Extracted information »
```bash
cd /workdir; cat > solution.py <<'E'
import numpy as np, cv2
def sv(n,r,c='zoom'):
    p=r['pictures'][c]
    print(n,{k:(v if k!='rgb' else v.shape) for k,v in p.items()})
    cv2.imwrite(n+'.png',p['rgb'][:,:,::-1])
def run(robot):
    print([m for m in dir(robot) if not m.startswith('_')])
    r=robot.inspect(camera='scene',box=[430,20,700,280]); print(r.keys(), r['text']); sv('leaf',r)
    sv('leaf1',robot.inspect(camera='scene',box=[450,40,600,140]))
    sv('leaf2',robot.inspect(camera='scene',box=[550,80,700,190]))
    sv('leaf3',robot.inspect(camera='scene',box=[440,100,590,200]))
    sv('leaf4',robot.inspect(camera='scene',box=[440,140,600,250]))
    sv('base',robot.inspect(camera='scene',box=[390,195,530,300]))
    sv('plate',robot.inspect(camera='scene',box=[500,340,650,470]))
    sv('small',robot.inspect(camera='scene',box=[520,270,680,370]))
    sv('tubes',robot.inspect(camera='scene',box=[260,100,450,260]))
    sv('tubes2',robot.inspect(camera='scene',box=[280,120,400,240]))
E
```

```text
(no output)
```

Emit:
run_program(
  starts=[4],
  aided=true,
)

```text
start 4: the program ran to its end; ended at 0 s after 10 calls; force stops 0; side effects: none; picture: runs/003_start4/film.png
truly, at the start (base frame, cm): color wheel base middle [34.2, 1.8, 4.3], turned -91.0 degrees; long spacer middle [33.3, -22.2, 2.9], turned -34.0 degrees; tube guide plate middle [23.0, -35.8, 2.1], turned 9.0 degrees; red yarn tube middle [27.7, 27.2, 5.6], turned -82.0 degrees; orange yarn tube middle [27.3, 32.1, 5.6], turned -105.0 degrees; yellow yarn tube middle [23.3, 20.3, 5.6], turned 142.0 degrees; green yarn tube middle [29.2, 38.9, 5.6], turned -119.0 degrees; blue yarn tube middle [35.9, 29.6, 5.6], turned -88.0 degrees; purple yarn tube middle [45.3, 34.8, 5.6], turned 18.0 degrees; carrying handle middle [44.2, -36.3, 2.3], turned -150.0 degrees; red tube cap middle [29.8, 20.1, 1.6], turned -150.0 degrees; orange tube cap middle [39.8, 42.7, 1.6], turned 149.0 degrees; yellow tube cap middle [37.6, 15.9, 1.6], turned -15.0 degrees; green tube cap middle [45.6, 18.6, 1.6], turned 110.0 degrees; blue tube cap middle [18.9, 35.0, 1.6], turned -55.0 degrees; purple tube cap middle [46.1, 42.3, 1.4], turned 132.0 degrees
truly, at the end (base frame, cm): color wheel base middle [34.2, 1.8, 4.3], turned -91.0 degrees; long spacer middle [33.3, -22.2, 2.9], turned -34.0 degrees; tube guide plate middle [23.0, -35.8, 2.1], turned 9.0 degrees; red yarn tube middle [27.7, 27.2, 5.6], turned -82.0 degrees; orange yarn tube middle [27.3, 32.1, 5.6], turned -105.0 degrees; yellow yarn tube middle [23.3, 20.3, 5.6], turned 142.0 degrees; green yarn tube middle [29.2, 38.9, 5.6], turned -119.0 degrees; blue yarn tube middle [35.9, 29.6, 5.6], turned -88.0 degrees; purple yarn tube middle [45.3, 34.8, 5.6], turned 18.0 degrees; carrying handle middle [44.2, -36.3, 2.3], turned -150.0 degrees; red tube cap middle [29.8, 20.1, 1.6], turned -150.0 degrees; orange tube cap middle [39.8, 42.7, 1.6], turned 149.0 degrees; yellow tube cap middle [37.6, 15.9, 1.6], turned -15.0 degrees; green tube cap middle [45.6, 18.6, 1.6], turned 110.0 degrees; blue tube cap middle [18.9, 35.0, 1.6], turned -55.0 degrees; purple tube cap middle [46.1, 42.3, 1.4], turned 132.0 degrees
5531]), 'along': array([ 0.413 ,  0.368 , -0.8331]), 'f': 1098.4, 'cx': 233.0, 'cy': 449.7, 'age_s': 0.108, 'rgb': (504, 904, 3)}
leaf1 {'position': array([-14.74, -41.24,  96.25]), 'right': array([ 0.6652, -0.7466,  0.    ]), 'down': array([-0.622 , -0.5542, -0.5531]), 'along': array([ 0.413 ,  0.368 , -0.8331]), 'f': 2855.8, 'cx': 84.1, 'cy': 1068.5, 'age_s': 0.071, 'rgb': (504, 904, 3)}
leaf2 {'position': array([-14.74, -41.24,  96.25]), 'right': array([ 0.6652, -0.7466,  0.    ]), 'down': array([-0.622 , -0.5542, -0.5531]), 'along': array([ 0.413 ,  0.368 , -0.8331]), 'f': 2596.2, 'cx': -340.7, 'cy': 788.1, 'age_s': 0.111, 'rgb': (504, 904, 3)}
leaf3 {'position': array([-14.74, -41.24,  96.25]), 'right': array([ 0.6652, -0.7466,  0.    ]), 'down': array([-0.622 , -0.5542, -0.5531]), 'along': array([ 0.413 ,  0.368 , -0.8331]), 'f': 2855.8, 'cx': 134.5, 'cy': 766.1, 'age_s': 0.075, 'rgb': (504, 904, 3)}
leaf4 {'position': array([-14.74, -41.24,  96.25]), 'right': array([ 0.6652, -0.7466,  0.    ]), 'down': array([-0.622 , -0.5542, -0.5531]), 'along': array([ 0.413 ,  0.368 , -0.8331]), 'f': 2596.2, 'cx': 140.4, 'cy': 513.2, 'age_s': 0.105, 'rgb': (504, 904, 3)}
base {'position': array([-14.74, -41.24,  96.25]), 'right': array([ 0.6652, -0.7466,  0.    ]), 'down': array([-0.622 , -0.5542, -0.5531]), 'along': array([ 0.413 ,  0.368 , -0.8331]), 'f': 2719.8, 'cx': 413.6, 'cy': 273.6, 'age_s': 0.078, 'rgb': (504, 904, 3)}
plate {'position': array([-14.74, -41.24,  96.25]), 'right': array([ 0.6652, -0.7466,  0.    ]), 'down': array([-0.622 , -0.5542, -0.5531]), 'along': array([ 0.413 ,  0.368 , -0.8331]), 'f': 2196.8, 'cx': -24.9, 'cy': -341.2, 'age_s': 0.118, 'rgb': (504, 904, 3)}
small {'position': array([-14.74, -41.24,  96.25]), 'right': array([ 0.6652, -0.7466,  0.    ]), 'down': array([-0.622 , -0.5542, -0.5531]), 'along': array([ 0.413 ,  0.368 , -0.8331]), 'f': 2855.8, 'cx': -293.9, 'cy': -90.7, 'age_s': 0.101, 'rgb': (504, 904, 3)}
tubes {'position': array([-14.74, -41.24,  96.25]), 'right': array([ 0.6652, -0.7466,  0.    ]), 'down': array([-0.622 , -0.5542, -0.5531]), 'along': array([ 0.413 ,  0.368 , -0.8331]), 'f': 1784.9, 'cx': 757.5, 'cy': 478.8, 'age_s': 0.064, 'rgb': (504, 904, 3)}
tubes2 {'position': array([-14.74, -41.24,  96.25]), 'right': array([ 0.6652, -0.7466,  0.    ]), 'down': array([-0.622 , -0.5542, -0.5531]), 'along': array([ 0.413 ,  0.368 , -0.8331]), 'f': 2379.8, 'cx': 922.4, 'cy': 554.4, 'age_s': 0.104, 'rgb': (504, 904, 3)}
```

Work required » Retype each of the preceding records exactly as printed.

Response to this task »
```bash
cd /workdir; cat > solution.py <<'E'
import numpy as np, cv2
def sv(n,r,c='zoom'):
    p=r['pictures'][c]
    print(n,{k:(v if k!='rgb' else v.shape) for k,v in p.items()})
    cv2.imwrite(n+'.png',p['rgb'][:,:,::-1])
def run(robot):
    print([m for m in dir(robot) if not m.startswith('_')])
    r=robot.inspect(camera='scene',box=[430,20,700,280]); print(r.keys(), r['text']); sv('leaf',r)
    sv('leaf1',robot.inspect(camera='scene',box=[450,40,600,140]))
    sv('leaf2',robot.inspect(camera='scene',box=[550,80,700,190]))
    sv('leaf3',robot.inspect(camera='scene',box=[440,100,590,200]))
    sv('leaf4',robot.inspect(camera='scene',box=[440,140,600,250]))
    sv('base',robot.inspect(camera='scene',box=[390,195,530,300]))
    sv('plate',robot.inspect(camera='scene',box=[500,340,650,470]))
    sv('small',robot.inspect(camera='scene',box=[520,270,680,370]))
    sv('tubes',robot.inspect(camera='scene',box=[260,100,450,260]))
    sv('tubes2',robot.inspect(camera='scene',box=[280,120,400,240]))
E
```

```text
(no output)
```

Emit:
run_program(
  starts=[4],
  aided=true,
)

```text
start 4: the program ran to its end; ended at 0 s after 10 calls; force stops 0; side effects: none; picture: runs/003_start4/film.png
truly, at the start (base frame, cm): color wheel base middle [34.2, 1.8, 4.3], turned -91.0 degrees; long spacer middle [33.3, -22.2, 2.9], turned -34.0 degrees; tube guide plate middle [23.0, -35.8, 2.1], turned 9.0 degrees; red yarn tube middle [27.7, 27.2, 5.6], turned -82.0 degrees; orange yarn tube middle [27.3, 32.1, 5.6], turned -105.0 degrees; yellow yarn tube middle [23.3, 20.3, 5.6], turned 142.0 degrees; green yarn tube middle [29.2, 38.9, 5.6], turned -119.0 degrees; blue yarn tube middle [35.9, 29.6, 5.6], turned -88.0 degrees; purple yarn tube middle [45.3, 34.8, 5.6], turned 18.0 degrees; carrying handle middle [44.2, -36.3, 2.3], turned -150.0 degrees; red tube cap middle [29.8, 20.1, 1.6], turned -150.0 degrees; orange tube cap middle [39.8, 42.7, 1.6], turned 149.0 degrees; yellow tube cap middle [37.6, 15.9, 1.6], turned -15.0 degrees; green tube cap middle [45.6, 18.6, 1.6], turned 110.0 degrees; blue tube cap middle [18.9, 35.0, 1.6], turned -55.0 degrees; purple tube cap middle [46.1, 42.3, 1.4], turned 132.0 degrees
truly, at the end (base frame, cm): color wheel base middle [34.2, 1.8, 4.3], turned -91.0 degrees; long spacer middle [33.3, -22.2, 2.9], turned -34.0 degrees; tube guide plate middle [23.0, -35.8, 2.1], turned 9.0 degrees; red yarn tube middle [27.7, 27.2, 5.6], turned -82.0 degrees; orange yarn tube middle [27.3, 32.1, 5.6], turned -105.0 degrees; yellow yarn tube middle [23.3, 20.3, 5.6], turned 142.0 degrees; green yarn tube middle [29.2, 38.9, 5.6], turned -119.0 degrees; blue yarn tube middle [35.9, 29.6, 5.6], turned -88.0 degrees; purple yarn tube middle [45.3, 34.8, 5.6], turned 18.0 degrees; carrying handle middle [44.2, -36.3, 2.3], turned -150.0 degrees; red tube cap middle [29.8, 20.1, 1.6], turned -150.0 degrees; orange tube cap middle [39.8, 42.7, 1.6], turned 149.0 degrees; yellow tube cap middle [37.6, 15.9, 1.6], turned -15.0 degrees; green tube cap middle [45.6, 18.6, 1.6], turned 110.0 degrees; blue tube cap middle [18.9, 35.0, 1.6], turned -55.0 degrees; purple tube cap middle [46.1, 42.3, 1.4], turned 132.0 degrees
5531]), 'along': array([ 0.413 ,  0.368 , -0.8331]), 'f': 1098.4, 'cx': 233.0, 'cy': 449.7, 'age_s': 0.108, 'rgb': (504, 904, 3)}
leaf1 {'position': array([-14.74, -41.24,  96.25]), 'right': array([ 0.6652, -0.7466,  0.    ]), 'down': array([-0.622 , -0.5542, -0.5531]), 'along': array([ 0.413 ,  0.368 , -0.8331]), 'f': 2855.8, 'cx': 84.1, 'cy': 1068.5, 'age_s': 0.071, 'rgb': (504, 904, 3)}
leaf2 {'position': array([-14.74, -41.24,  96.25]), 'right': array([ 0.6652, -0.7466,  0.    ]), 'down': array([-0.622 , -0.5542, -0.5531]), 'along': array([ 0.413 ,  0.368 , -0.8331]), 'f': 2596.2, 'cx': -340.7, 'cy': 788.1, 'age_s': 0.111, 'rgb': (504, 904, 3)}
leaf3 {'position': array([-14.74, -41.24,  96.25]), 'right': array([ 0.6652, -0.7466,  0.    ]), 'down': array([-0.622 , -0.5542, -0.5531]), 'along': array([ 0.413 ,  0.368 , -0.8331]), 'f': 2855.8, 'cx': 134.5, 'cy': 766.1, 'age_s': 0.075, 'rgb': (504, 904, 3)}
leaf4 {'position': array([-14.74, -41.24,  96.25]), 'right': array([ 0.6652, -0.7466,  0.    ]), 'down': array([-0.622 , -0.5542, -0.5531]), 'along': array([ 0.413 ,  0.368 , -0.8331]), 'f': 2596.2, 'cx': 140.4, 'cy': 513.2, 'age_s': 0.105, 'rgb': (504, 904, 3)}
base {'position': array([-14.74, -41.24,  96.25]), 'right': array([ 0.6652, -0.7466,  0.    ]), 'down': array([-0.622 , -0.5542, -0.5531]), 'along': array([ 0.413 ,  0.368 , -0.8331]), 'f': 2719.8, 'cx': 413.6, 'cy': 273.6, 'age_s': 0.078, 'rgb': (504, 904, 3)}
plate {'position': array([-14.74, -41.24,  96.25]), 'right': array([ 0.6652, -0.7466,  0.    ]), 'down': array([-0.622 , -0.5542, -0.5531]), 'along': array([ 0.413 ,  0.368 , -0.8331]), 'f': 2196.8, 'cx': -24.9, 'cy': -341.2, 'age_s': 0.118, 'rgb': (504, 904, 3)}
small {'position': array([-14.74, -41.24,  96.25]), 'right': array([ 0.6652, -0.7466,  0.    ]), 'down': array([-0.622 , -0.5542, -0.5531]), 'along': array([ 0.413 ,  0.368 , -0.8331]), 'f': 2855.8, 'cx': -293.9, 'cy': -90.7, 'age_s': 0.101, 'rgb': (504, 904, 3)}
tubes {'position': array([-14.74, -41.24,  96.25]), 'right': array([ 0.6652, -0.7466,  0.    ]), 'down': array([-0.622 , -0.5542, -0.5531]), 'along': array([ 0.413 ,  0.368 , -0.8331]), 'f': 1784.9, 'cx': 757.5, 'cy': 478.8, 'age_s': 0.064, 'rgb': (504, 904, 3)}
tubes2 {'position': array([-14.74, -41.24,  96.25]), 'right': array([ 0.6652, -0.7466,  0.    ]), 'down': array([-0.622 , -0.5542, -0.5531]), 'along': array([ 0.413 ,  0.368 , -0.8331]), 'f': 2379.8, 'cx': 922.4, 'cy': 554.4, 'age_s': 0.104, 'rgb': (504, 904, 3)}
```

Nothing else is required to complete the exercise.